A string can also be specified to map the scalars range to a
predefined opacity transfer function (options include: 'linear',
'linear_r', 'geom', 'geom_r'). Or you can pass a custom made
transfer function that is an array either ``n_colors`` in length or
shorter.
n_colors : int, optional
Number of colors to use when displaying scalars. Defaults to 256.
The scalar bar will also have this many colors.
cmap : str, optional
Name of the Matplotlib colormap to us when mapping the ``scalars``.
See available Matplotlib colormaps. Only applicable for when
displaying ``scalars``. Requires Matplotlib to be installed.
``colormap`` is also an accepted alias for this. If ``colorcet`` or
``cmocean`` are installed, their colormaps can be specified by name.
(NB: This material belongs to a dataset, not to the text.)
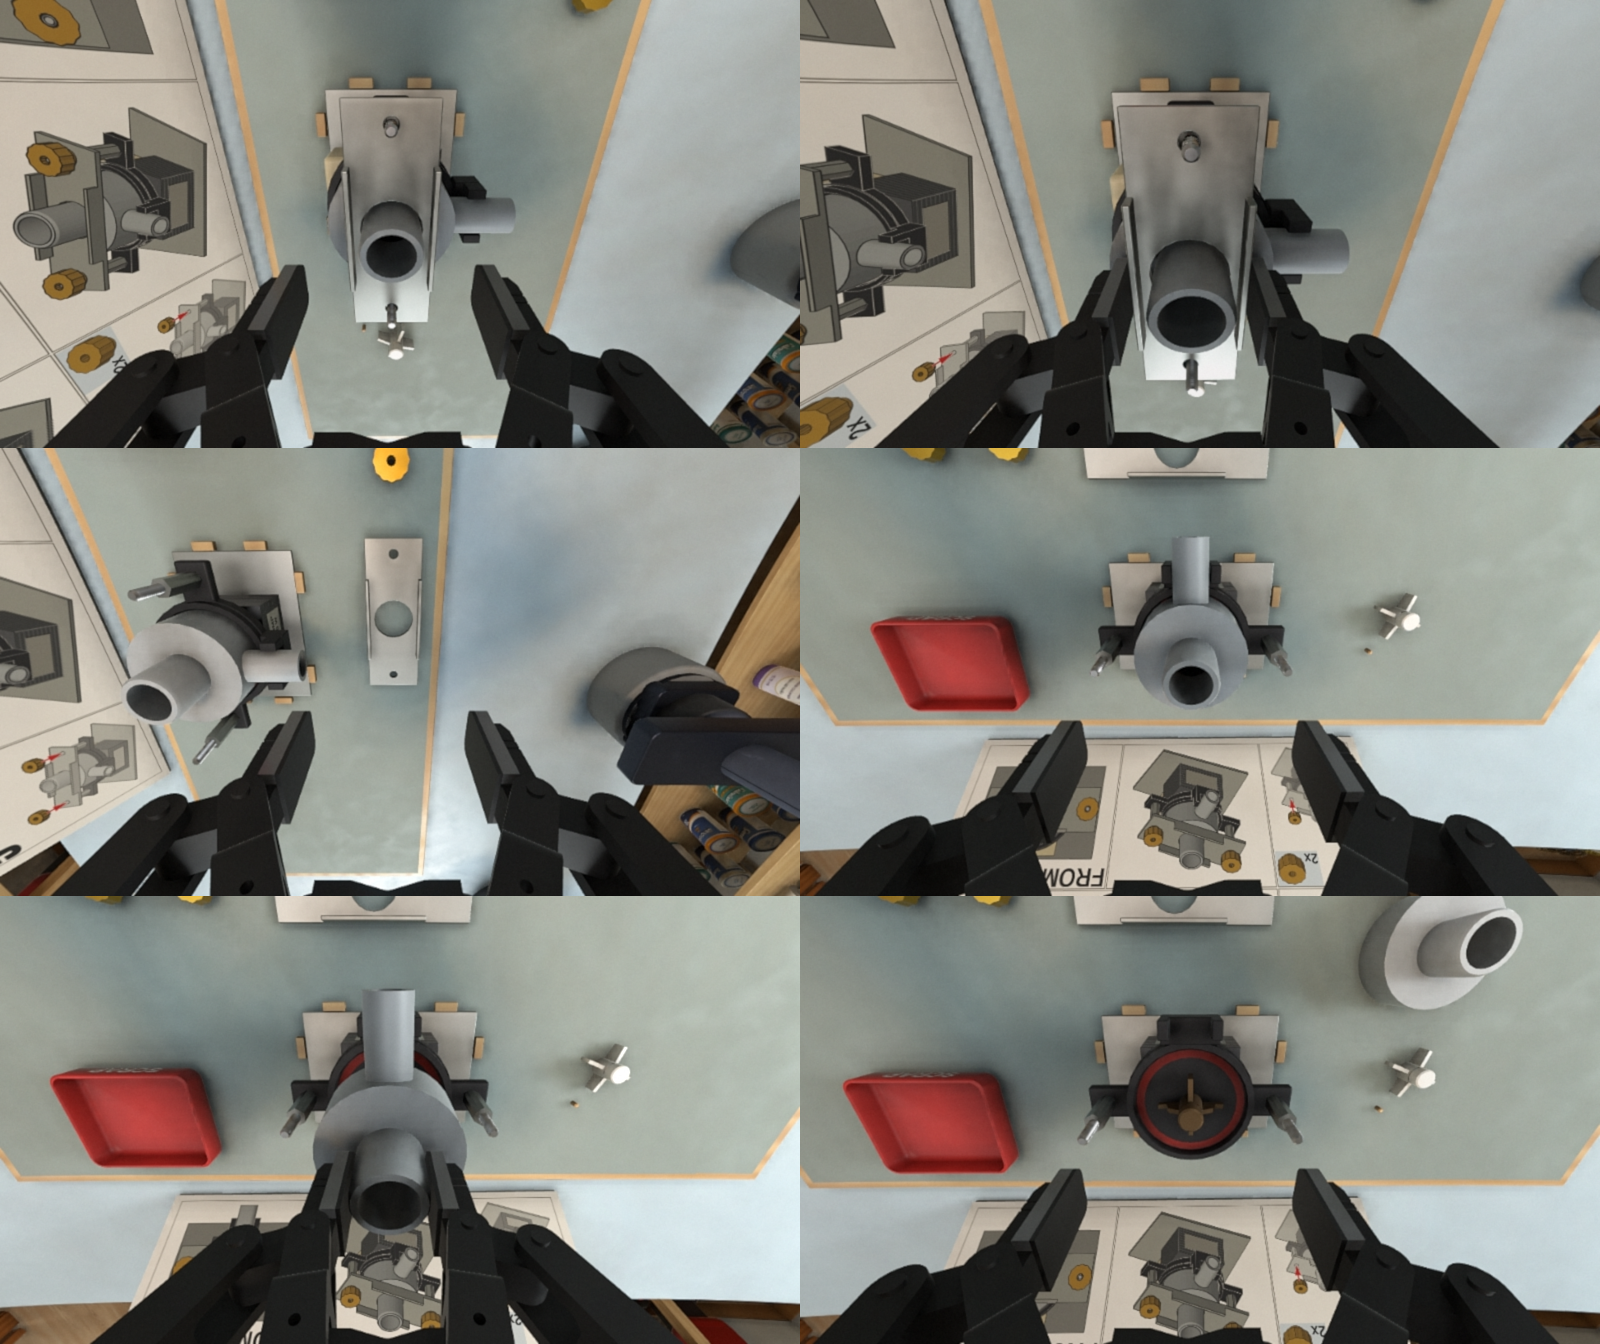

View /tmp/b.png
flip_scalars : bool, optional
Flip direction of cmap. Most colormaps allow ``*_r`` suffix to do
this as well.
reset_camera : bool, optional
Reset the camera after adding this mesh to the scene.
name : str, optional
The name for the added actor so that it can be easily
updated. If an actor of this name already exists in the
rendering window, it will be replaced by the new actor.
ambient : float, optional
When lighting is enabled, this is the amount of light from
0 to 1 that reaches the actor when not directed at the
light source emitted from the viewer. Default 0.0.
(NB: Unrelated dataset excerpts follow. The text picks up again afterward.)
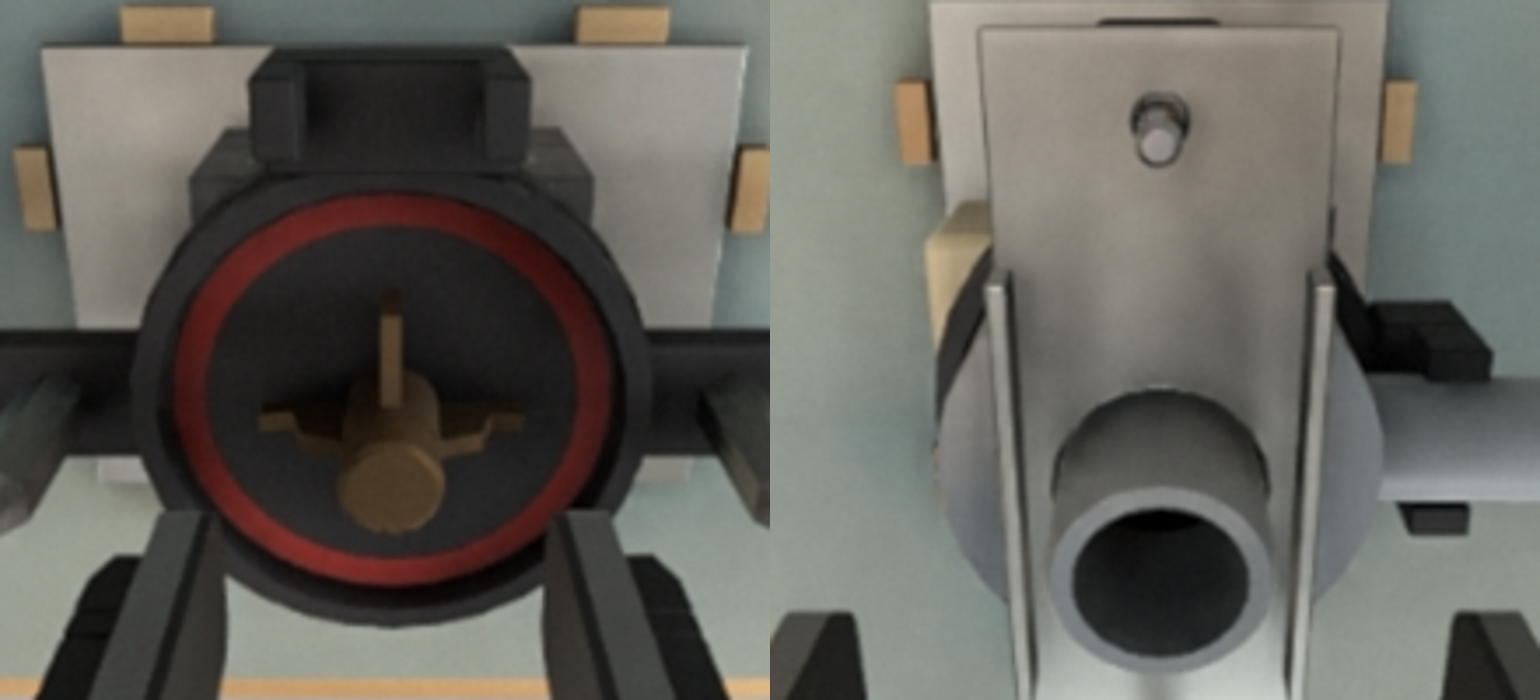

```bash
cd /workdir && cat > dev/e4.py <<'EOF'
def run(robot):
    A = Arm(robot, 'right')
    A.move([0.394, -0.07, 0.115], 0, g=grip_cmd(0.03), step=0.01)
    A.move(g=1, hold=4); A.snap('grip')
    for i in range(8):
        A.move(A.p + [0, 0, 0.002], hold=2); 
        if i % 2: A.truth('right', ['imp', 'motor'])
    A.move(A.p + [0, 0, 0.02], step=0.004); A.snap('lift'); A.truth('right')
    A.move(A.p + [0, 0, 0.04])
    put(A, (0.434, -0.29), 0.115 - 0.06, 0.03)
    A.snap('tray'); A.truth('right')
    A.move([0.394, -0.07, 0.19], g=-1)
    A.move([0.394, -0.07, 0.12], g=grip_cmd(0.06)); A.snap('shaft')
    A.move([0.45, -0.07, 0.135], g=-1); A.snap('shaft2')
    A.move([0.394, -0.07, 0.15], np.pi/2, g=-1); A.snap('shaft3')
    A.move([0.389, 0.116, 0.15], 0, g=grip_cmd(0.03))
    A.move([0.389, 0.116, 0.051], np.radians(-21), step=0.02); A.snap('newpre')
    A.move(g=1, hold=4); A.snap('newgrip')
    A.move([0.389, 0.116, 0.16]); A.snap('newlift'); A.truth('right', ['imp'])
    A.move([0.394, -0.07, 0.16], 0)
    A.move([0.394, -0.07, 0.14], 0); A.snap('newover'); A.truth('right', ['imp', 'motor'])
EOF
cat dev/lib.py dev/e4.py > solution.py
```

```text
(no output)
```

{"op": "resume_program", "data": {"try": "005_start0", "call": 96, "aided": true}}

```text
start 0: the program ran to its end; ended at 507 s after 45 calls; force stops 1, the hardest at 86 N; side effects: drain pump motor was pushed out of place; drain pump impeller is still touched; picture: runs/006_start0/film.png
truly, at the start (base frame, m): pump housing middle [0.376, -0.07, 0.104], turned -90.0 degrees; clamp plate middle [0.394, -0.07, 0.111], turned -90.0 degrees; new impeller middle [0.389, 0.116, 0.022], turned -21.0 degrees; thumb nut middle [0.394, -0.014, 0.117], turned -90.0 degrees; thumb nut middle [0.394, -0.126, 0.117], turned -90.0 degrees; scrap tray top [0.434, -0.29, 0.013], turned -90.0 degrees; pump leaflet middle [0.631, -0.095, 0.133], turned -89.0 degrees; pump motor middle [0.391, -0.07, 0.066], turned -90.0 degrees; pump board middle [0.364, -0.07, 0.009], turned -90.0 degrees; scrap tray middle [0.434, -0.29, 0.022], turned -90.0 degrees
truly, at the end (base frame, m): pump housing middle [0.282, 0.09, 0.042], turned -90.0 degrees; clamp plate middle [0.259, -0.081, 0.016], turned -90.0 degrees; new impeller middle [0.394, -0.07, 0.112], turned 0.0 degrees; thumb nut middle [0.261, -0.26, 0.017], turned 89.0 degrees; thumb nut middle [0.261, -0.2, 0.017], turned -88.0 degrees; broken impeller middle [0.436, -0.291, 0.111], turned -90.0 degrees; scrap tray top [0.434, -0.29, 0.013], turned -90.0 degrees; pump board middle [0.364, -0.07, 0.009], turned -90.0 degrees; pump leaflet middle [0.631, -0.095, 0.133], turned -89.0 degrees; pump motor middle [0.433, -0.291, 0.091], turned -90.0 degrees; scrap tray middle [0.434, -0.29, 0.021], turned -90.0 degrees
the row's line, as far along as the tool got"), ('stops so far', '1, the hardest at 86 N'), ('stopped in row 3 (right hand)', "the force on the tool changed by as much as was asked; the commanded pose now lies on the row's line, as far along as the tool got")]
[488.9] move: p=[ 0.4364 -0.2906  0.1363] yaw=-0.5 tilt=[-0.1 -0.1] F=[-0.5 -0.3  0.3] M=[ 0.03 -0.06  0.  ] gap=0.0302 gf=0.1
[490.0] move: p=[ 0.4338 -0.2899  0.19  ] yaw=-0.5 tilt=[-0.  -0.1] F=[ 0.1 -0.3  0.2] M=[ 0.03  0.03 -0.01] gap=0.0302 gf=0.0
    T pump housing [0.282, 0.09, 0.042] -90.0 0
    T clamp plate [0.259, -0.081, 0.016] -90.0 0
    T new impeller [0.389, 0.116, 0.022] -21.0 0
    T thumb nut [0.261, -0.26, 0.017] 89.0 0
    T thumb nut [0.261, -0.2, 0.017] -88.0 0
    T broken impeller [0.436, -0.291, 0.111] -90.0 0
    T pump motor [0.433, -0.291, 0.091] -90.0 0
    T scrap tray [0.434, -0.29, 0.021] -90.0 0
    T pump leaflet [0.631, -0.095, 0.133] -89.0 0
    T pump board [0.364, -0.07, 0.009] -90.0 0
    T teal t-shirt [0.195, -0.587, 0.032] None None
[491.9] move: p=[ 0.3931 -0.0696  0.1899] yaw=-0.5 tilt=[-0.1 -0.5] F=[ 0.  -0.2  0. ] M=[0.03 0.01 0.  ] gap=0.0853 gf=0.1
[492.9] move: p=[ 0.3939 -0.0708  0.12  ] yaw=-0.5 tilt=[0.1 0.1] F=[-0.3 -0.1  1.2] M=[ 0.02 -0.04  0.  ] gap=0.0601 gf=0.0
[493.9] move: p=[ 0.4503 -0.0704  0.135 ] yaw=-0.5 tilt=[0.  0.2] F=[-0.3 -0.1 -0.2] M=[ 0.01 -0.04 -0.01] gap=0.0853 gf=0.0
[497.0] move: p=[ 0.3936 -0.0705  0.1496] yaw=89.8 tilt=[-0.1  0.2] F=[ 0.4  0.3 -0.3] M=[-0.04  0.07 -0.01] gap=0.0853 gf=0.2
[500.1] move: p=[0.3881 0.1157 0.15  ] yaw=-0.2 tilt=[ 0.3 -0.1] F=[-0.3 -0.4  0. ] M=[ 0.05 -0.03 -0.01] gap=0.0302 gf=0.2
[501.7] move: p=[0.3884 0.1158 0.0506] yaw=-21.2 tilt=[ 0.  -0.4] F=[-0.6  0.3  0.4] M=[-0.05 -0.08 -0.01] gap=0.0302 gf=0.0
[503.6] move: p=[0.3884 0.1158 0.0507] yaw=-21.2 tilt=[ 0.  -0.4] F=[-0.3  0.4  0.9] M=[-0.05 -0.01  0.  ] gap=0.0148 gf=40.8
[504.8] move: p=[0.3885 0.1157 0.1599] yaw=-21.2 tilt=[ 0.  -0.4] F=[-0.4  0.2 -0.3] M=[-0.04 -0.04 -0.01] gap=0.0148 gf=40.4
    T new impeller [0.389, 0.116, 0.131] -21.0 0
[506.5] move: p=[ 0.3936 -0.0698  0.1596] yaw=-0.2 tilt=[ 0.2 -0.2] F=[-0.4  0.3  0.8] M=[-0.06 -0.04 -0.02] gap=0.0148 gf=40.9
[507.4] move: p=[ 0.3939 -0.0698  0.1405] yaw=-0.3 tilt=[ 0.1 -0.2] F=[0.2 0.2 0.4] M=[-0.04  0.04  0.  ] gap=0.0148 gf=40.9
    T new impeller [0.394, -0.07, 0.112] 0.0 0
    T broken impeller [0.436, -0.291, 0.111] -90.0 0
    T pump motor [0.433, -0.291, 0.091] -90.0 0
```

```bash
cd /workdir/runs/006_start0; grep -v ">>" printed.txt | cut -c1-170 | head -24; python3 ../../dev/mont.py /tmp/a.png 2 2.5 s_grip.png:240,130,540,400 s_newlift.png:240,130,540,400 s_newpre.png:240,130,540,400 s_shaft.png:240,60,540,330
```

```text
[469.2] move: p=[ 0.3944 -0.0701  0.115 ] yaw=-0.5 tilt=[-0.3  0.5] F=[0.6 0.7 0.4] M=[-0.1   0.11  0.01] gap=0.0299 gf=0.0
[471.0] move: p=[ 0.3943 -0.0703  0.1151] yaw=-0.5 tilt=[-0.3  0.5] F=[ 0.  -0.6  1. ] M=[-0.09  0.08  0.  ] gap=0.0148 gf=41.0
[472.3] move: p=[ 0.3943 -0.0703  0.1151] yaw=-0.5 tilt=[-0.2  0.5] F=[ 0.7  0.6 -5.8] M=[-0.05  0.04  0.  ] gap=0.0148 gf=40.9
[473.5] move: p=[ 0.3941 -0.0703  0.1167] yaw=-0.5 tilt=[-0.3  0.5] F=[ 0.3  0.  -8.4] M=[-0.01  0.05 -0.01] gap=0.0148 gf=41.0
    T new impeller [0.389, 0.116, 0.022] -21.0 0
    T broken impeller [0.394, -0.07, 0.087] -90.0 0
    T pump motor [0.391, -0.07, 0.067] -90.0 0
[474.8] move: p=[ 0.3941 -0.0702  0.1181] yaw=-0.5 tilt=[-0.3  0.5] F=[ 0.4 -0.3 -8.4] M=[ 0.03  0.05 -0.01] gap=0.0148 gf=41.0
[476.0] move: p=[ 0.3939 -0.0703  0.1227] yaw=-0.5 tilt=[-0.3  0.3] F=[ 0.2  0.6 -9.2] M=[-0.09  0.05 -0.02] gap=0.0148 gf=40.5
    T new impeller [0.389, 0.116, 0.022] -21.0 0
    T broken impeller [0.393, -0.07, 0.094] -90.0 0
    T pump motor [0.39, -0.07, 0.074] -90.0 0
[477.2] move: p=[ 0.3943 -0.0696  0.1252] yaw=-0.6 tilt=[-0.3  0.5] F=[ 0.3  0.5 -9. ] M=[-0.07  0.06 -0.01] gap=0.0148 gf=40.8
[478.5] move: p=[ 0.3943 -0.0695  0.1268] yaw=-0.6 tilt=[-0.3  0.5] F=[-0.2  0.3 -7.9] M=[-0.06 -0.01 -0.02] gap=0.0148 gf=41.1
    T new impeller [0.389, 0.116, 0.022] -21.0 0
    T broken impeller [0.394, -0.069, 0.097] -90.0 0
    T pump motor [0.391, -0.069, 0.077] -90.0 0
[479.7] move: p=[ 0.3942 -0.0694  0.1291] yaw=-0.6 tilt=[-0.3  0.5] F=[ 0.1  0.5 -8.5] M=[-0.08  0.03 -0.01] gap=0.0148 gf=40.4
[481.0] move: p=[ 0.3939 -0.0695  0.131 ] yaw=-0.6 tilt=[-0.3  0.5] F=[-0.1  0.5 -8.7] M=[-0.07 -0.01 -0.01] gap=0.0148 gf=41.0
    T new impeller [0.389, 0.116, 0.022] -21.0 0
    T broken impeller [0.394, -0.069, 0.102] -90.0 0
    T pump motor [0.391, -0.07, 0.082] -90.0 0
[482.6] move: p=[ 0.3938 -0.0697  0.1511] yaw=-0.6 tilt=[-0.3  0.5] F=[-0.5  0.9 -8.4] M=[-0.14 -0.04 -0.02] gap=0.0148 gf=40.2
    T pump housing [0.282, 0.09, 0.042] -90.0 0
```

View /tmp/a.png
categories : bool, optional
If set to ``True``, then the number of unique values in the scalar
array will be used as the ``n_colors`` argument.
culling : str, optional
Does not render faces that are culled. Options are ``'front'`` or
``'back'``. This can be helpful for dense surface meshes,
especially when edges are visible, but can cause flat
meshes to be partially displayed. Defaults ``False``.
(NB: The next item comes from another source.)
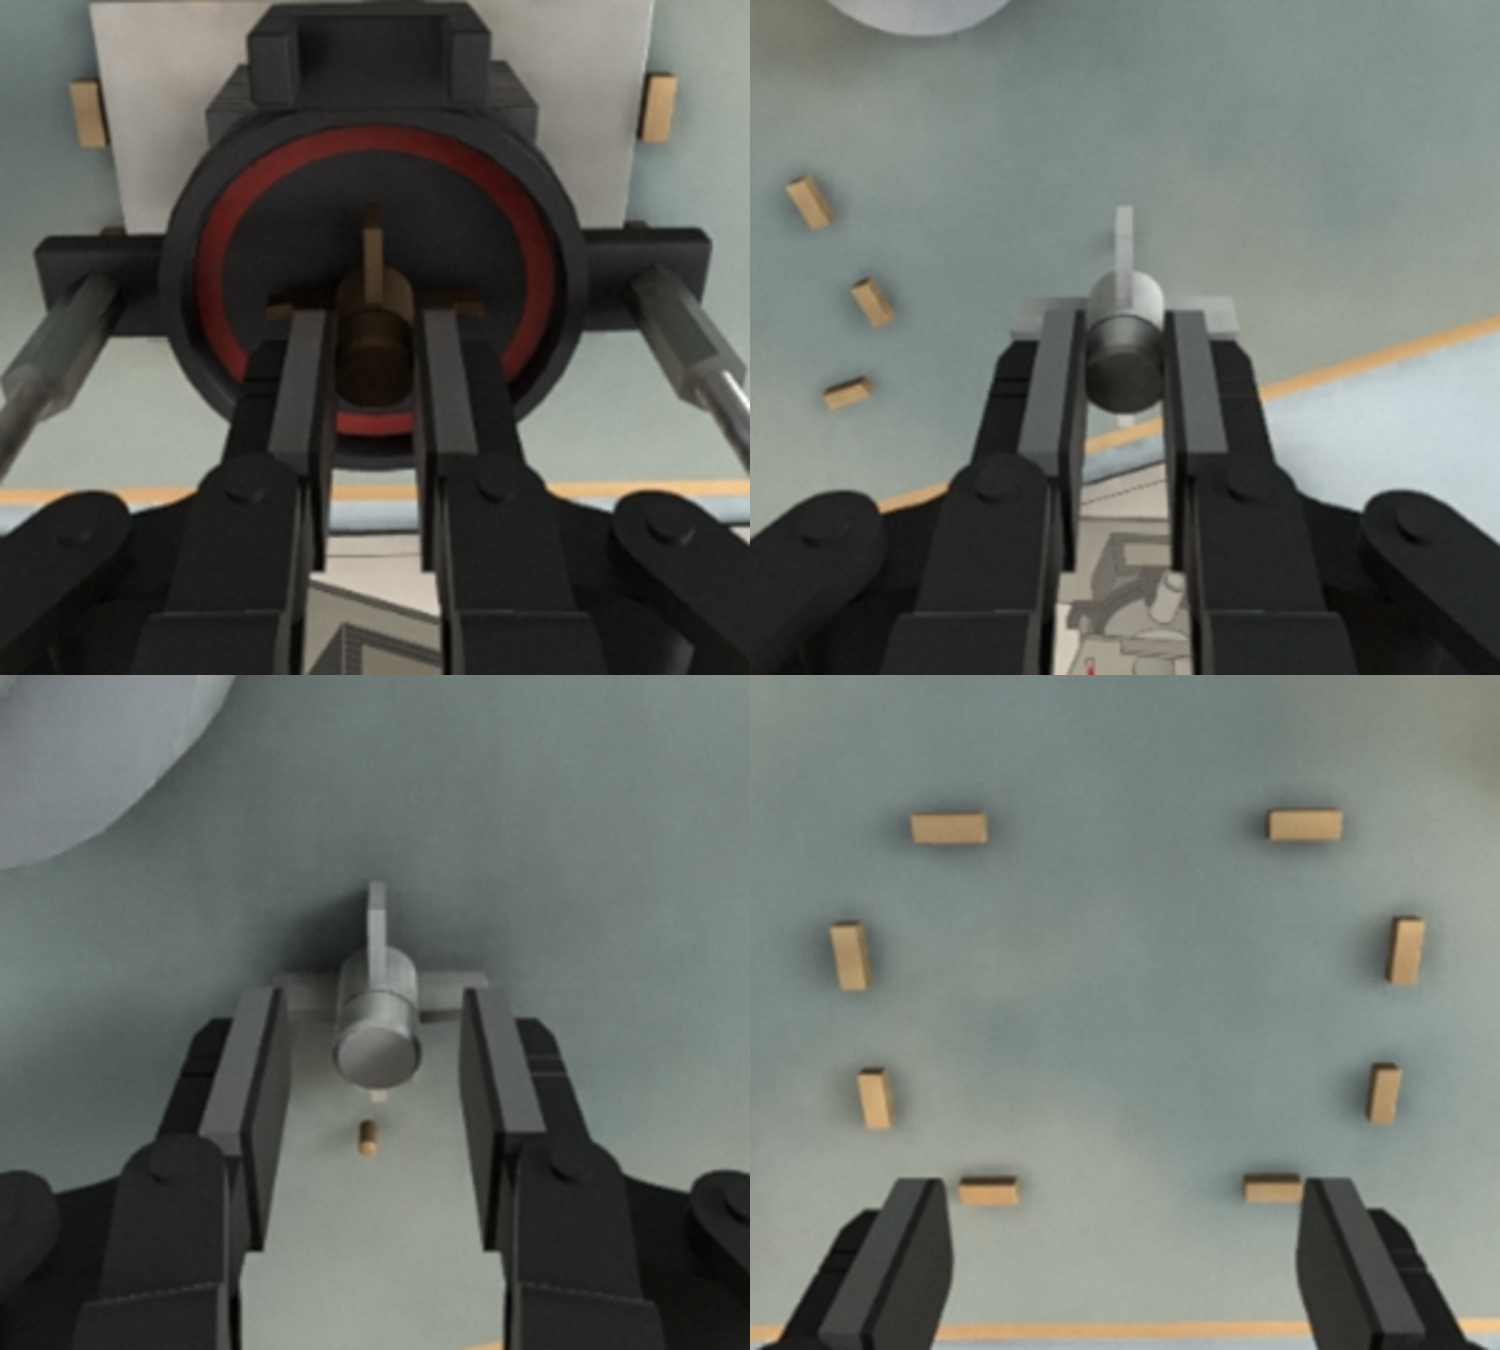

multi_colors : bool, optional
Whether or not to use multiple colors when plotting MultiBlock
object. Blocks will be colored sequentially as 'Reds', 'Greens',
'Blues', and 'Grays'.
blending : str, optional
Blending mode for visualisation of the input object(s). Can be
one of 'additive', 'maximum', 'minimum', 'composite', or
'average'. Defaults to 'additive'.
mapper : str, optional
Volume mapper to use given by name. Options include:
``'fixed_point'``, ``'gpu'``, ``'open_gl'``, and
``'smart'``. If ``None`` the ``"volume_mapper"`` in the
``self._theme`` is used.
scalar_bar_args : dict, optional
Dictionary of keyword arguments to pass when adding the
scalar bar to the scene. For options, see
:func:`pyvista.BasePlotter.add_scalar_bar`.
show_scalar_bar : bool
If ``False``, a scalar bar will not be added to the
scene. Defaults to ``True``.
annotations : dict, optional
Pass a dictionary of annotations. Keys are the float
values in the scalars range to annotate on the scalar bar
and the values are the the string annotations.
pickable : bool, optional
Set whether this mesh is pickable.
preference : str, optional
When ``mesh.n_points == mesh.n_cells`` and setting
scalars, this parameter sets how the scalars will be
mapped to the mesh. Default ``'points'``, causes the
scalars will be associated with the mesh points. Can be
either ``'points'`` or ``'cells'``.
opacity_unit_distance : float
Set/Get the unit distance on which the scalar opacity
transfer function is defined. Meaning that over that
distance, a given opacity (from the transfer function) is
accumulated. This is adjusted for the actual sampling
distance during rendering. By default, this is the length
of the diagonal of the bounding box of the volume divided
by the dimensions.
shade : bool
Default off. If shading is turned on, the mapper may
perform shading calculations - in some cases shading does
not apply (for example, in a maximum intensity projection)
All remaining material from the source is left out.